Refresh FM

Manchester, UK; England;
- Frequency: FM: 87.7 MHz

Programming
- Language: English
- Format: Christian

Ownership
- Owner: Independent

= Refresh FM =

Refresh FM is a Christian radio station which broadcasts in South and Central Manchester under a Restricted Service Licence. The station is run by a steering group of volunteers although the original broadcasts were based at Victoria Park Christian Fellowship an evangelical church in Manchester.

The radio station has broadcast almost every year at Easter time from 2003; the latest broadcast was in April 2013.
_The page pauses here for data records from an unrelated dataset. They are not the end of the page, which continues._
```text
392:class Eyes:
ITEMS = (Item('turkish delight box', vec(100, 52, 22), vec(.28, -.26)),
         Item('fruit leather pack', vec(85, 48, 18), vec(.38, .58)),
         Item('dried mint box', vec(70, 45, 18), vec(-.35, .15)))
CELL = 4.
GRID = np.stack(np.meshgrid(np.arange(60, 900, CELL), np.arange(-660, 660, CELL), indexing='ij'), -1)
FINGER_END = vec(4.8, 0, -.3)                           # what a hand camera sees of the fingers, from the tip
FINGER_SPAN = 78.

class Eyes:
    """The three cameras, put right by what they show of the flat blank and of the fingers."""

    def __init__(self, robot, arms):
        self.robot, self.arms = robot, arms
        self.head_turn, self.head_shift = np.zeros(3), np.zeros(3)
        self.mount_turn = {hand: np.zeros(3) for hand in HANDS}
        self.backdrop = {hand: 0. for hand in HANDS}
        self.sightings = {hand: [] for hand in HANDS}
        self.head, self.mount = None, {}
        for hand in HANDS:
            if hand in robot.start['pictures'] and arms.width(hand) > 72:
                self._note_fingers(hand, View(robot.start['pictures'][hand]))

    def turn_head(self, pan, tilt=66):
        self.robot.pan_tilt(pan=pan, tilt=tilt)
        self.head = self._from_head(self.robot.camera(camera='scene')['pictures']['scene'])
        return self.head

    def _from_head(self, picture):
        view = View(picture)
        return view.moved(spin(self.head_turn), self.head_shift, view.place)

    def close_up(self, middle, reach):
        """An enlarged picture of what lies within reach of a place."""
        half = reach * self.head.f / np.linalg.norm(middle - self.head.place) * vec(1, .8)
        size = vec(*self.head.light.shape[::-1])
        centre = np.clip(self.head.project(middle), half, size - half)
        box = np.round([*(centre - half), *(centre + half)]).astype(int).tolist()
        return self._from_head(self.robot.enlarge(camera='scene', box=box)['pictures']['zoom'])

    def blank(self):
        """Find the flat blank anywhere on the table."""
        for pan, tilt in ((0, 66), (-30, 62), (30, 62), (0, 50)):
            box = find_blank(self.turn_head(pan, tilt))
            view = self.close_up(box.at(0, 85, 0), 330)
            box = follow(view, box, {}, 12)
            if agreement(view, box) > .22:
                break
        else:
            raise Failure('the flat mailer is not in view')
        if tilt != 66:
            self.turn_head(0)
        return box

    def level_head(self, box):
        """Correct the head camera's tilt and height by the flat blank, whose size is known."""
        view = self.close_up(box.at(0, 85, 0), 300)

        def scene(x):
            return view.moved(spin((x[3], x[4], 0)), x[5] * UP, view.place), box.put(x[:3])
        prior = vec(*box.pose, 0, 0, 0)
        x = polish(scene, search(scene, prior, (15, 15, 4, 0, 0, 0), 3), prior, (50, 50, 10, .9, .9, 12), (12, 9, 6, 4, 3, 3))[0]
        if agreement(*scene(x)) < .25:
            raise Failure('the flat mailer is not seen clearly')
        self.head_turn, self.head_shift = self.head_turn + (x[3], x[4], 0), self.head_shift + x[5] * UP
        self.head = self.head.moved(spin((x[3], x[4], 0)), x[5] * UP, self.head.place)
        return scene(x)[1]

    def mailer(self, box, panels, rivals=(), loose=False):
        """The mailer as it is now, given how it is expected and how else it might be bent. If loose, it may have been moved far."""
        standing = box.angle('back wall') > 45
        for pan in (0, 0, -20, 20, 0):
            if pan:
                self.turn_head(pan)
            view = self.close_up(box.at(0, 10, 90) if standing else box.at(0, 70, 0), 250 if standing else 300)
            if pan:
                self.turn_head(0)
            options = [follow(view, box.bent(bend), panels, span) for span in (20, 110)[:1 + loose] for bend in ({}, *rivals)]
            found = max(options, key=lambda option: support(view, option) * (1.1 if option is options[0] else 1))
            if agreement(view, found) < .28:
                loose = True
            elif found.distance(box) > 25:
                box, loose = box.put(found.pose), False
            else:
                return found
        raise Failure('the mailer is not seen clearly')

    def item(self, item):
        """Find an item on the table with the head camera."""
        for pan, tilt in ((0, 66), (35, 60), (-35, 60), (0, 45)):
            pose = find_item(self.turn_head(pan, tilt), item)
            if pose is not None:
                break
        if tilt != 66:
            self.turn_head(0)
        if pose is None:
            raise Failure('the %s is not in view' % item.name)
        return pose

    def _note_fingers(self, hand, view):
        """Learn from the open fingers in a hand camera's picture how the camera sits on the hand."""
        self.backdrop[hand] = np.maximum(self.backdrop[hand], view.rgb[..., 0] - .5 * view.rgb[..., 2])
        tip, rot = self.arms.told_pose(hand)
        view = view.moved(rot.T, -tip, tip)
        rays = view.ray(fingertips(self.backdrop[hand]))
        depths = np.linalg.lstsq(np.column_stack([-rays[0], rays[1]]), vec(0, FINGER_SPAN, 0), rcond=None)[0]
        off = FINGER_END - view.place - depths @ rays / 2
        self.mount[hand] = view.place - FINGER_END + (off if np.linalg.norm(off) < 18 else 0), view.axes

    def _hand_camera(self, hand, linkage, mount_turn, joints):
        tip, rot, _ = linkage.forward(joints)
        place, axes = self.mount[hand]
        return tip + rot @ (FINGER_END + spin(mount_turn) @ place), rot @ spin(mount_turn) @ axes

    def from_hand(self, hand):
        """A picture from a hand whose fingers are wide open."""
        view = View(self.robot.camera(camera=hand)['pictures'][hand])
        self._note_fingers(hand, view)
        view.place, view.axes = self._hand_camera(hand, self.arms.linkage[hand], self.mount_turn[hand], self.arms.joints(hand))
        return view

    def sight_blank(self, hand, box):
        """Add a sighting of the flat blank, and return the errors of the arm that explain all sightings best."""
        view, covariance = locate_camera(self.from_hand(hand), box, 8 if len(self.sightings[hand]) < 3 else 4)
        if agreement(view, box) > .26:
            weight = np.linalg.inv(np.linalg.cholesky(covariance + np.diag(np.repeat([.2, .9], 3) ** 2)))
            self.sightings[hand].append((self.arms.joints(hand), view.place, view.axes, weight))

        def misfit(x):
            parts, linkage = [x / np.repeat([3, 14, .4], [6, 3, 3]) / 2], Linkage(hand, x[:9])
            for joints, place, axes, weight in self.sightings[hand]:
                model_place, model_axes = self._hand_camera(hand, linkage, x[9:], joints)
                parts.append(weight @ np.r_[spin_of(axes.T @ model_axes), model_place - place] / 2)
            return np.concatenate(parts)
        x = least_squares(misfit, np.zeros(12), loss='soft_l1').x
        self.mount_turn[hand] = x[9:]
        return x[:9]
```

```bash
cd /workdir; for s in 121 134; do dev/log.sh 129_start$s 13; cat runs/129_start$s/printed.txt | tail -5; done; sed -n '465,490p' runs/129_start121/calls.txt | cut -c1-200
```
It is entirely staffed by volunteers from churches across Manchester and broadcasts a range of programmes including music, interviews, discussions, real-life stories and Bible devotions.

== 2013 ==

The station moved out of Victoria Park Fellowship's building due to refurbishment in 2013. A new studio was constructed and the station adopted free radio software. During the 28-day broadcast Refresh FM decided to continue online and now broadcasts repeats of programmes and a mix of music.

== Controversy ==
An article about Refresh FM was published on the gay news site Pink News in September 2009 after it allegedly sacked one of its voluntary DJs because he was gay. There was a debate about whether this situation was covered by the UK's anti-discrimination laws because it covered a man who was unpaid and did not have a contract of employment.